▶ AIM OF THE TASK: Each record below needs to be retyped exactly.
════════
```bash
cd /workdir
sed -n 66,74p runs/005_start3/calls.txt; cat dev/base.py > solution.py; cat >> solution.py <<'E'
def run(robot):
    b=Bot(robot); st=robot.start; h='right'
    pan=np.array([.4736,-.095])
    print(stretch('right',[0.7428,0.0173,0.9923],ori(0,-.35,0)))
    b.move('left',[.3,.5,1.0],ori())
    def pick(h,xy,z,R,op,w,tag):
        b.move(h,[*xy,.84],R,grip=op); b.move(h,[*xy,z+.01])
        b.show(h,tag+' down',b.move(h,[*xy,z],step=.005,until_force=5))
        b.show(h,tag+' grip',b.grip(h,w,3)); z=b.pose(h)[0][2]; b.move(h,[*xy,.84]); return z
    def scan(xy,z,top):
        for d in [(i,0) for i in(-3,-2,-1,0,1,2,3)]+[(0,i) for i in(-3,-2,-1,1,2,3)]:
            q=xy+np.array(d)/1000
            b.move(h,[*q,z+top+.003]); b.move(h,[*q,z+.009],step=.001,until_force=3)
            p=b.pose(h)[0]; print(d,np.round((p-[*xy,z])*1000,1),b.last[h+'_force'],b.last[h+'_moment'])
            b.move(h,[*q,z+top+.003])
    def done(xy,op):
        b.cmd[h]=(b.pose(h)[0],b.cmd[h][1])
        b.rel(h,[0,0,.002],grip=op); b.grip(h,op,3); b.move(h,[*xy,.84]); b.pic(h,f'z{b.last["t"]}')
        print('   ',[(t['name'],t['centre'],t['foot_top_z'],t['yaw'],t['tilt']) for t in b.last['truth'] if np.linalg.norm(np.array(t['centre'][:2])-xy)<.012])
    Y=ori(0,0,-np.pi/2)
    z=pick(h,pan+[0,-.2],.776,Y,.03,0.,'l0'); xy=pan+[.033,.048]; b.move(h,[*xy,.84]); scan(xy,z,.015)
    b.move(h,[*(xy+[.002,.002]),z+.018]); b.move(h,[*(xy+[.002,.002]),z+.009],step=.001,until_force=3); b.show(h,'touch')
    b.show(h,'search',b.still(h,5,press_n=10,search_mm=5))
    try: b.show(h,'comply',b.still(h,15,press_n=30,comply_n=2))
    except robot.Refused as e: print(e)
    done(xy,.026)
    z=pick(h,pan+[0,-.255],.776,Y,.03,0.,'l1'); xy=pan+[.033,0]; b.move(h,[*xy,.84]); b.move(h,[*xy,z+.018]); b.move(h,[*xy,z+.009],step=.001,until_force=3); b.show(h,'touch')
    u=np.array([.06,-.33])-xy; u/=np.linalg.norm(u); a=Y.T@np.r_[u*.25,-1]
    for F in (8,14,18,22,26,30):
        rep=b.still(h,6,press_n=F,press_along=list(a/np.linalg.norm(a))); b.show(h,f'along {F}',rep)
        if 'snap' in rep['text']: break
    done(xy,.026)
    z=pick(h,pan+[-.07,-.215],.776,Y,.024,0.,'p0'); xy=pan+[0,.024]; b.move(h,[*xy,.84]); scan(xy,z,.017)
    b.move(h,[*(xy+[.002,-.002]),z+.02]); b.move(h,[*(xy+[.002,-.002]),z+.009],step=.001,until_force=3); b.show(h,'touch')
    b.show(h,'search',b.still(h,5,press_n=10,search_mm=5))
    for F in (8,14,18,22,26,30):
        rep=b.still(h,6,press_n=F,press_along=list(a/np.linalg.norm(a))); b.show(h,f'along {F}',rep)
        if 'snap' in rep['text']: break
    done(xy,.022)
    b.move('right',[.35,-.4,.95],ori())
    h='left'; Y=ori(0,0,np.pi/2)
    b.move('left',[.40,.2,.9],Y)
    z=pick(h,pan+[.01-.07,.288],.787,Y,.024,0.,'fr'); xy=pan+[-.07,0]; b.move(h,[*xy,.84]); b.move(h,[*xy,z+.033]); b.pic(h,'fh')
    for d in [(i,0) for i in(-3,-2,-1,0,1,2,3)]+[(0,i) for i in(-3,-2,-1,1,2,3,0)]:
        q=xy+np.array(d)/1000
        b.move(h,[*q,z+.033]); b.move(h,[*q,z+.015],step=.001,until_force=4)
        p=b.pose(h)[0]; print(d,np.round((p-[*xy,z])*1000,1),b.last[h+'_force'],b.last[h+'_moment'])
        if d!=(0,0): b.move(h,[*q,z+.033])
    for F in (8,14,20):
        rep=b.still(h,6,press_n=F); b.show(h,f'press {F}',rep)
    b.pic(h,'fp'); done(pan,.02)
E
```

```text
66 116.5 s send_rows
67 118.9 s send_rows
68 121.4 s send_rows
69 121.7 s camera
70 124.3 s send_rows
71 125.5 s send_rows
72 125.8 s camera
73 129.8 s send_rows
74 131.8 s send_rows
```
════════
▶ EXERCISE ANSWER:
```bash
cd /workdir
sed -n 66,74p runs/005_start3/calls.txt; cat dev/base.py > solution.py; cat >> solution.py <<'E'
def run(robot):
    b=Bot(robot); st=robot.start; h='right'
    pan=np.array([.4736,-.095])
    print(stretch('right',[0.7428,0.0173,0.9923],ori(0,-.35,0)))
    b.move('left',[.3,.5,1.0],ori())
    def pick(h,xy,z,R,op,w,tag):
        b.move(h,[*xy,.84],R,grip=op); b.move(h,[*xy,z+.01])
        b.show(h,tag+' down',b.move(h,[*xy,z],step=.005,until_force=5))
        b.show(h,tag+' grip',b.grip(h,w,3)); z=b.pose(h)[0][2]; b.move(h,[*xy,.84]); return z
    def scan(xy,z,top):
        for d in [(i,0) for i in(-3,-2,-1,0,1,2,3)]+[(0,i) for i in(-3,-2,-1,1,2,3)]:
            q=xy+np.array(d)/1000
            b.move(h,[*q,z+top+.003]); b.move(h,[*q,z+.009],step=.001,until_force=3)
            p=b.pose(h)[0]; print(d,np.round((p-[*xy,z])*1000,1),b.last[h+'_force'],b.last[h+'_moment'])
            b.move(h,[*q,z+top+.003])
    def done(xy,op):
        b.cmd[h]=(b.pose(h)[0],b.cmd[h][1])
        b.rel(h,[0,0,.002],grip=op); b.grip(h,op,3); b.move(h,[*xy,.84]); b.pic(h,f'z{b.last["t"]}')
        print('   ',[(t['name'],t['centre'],t['foot_top_z'],t['yaw'],t['tilt']) for t in b.last['truth'] if np.linalg.norm(np.array(t['centre'][:2])-xy)<.012])
    Y=ori(0,0,-np.pi/2)
    z=pick(h,pan+[0,-.2],.776,Y,.03,0.,'l0'); xy=pan+[.033,.048]; b.move(h,[*xy,.84]); scan(xy,z,.015)
    b.move(h,[*(xy+[.002,.002]),z+.018]); b.move(h,[*(xy+[.002,.002]),z+.009],step=.001,until_force=3); b.show(h,'touch')
    b.show(h,'search',b.still(h,5,press_n=10,search_mm=5))
    try: b.show(h,'comply',b.still(h,15,press_n=30,comply_n=2))
    except robot.Refused as e: print(e)
    done(xy,.026)
    z=pick(h,pan+[0,-.255],.776,Y,.03,0.,'l1'); xy=pan+[.033,0]; b.move(h,[*xy,.84]); b.move(h,[*xy,z+.018]); b.move(h,[*xy,z+.009],step=.001,until_force=3); b.show(h,'touch')
    u=np.array([.06,-.33])-xy; u/=np.linalg.norm(u); a=Y.T@np.r_[u*.25,-1]
    for F in (8,14,18,22,26,30):
        rep=b.still(h,6,press_n=F,press_along=list(a/np.linalg.norm(a))); b.show(h,f'along {F}',rep)
        if 'snap' in rep['text']: break
    done(xy,.026)
    z=pick(h,pan+[-.07,-.215],.776,Y,.024,0.,'p0'); xy=pan+[0,.024]; b.move(h,[*xy,.84]); scan(xy,z,.017)
    b.move(h,[*(xy+[.002,-.002]),z+.02]); b.move(h,[*(xy+[.002,-.002]),z+.009],step=.001,until_force=3); b.show(h,'touch')
    b.show(h,'search',b.still(h,5,press_n=10,search_mm=5))
    for F in (8,14,18,22,26,30):
        rep=b.still(h,6,press_n=F,press_along=list(a/np.linalg.norm(a))); b.show(h,f'along {F}',rep)
        if 'snap' in rep['text']: break
    done(xy,.022)
    b.move('right',[.35,-.4,.95],ori())
    h='left'; Y=ori(0,0,np.pi/2)
    b.move('left',[.40,.2,.9],Y)
    z=pick(h,pan+[.01-.07,.288],.787,Y,.024,0.,'fr'); xy=pan+[-.07,0]; b.move(h,[*xy,.84]); b.move(h,[*xy,z+.033]); b.pic(h,'fh')
    for d in [(i,0) for i in(-3,-2,-1,0,1,2,3)]+[(0,i) for i in(-3,-2,-1,1,2,3,0)]:
        q=xy+np.array(d)/1000
        b.move(h,[*q,z+.033]); b.move(h,[*q,z+.015],step=.001,until_force=4)
        p=b.pose(h)[0]; print(d,np.round((p-[*xy,z])*1000,1),b.last[h+'_force'],b.last[h+'_moment'])
        if d!=(0,0): b.move(h,[*q,z+.033])
    for F in (8,14,20):
        rep=b.still(h,6,press_n=F); b.show(h,f'press {F}',rep)
    b.pic(h,'fp'); done(pan,.02)
E
```

```text
66 116.5 s send_rows
67 118.9 s send_rows
68 121.4 s send_rows
69 121.7 s camera
70 124.3 s send_rows
71 125.5 s send_rows
72 125.8 s camera
73 129.8 s send_rows
74 131.8 s send_rows
```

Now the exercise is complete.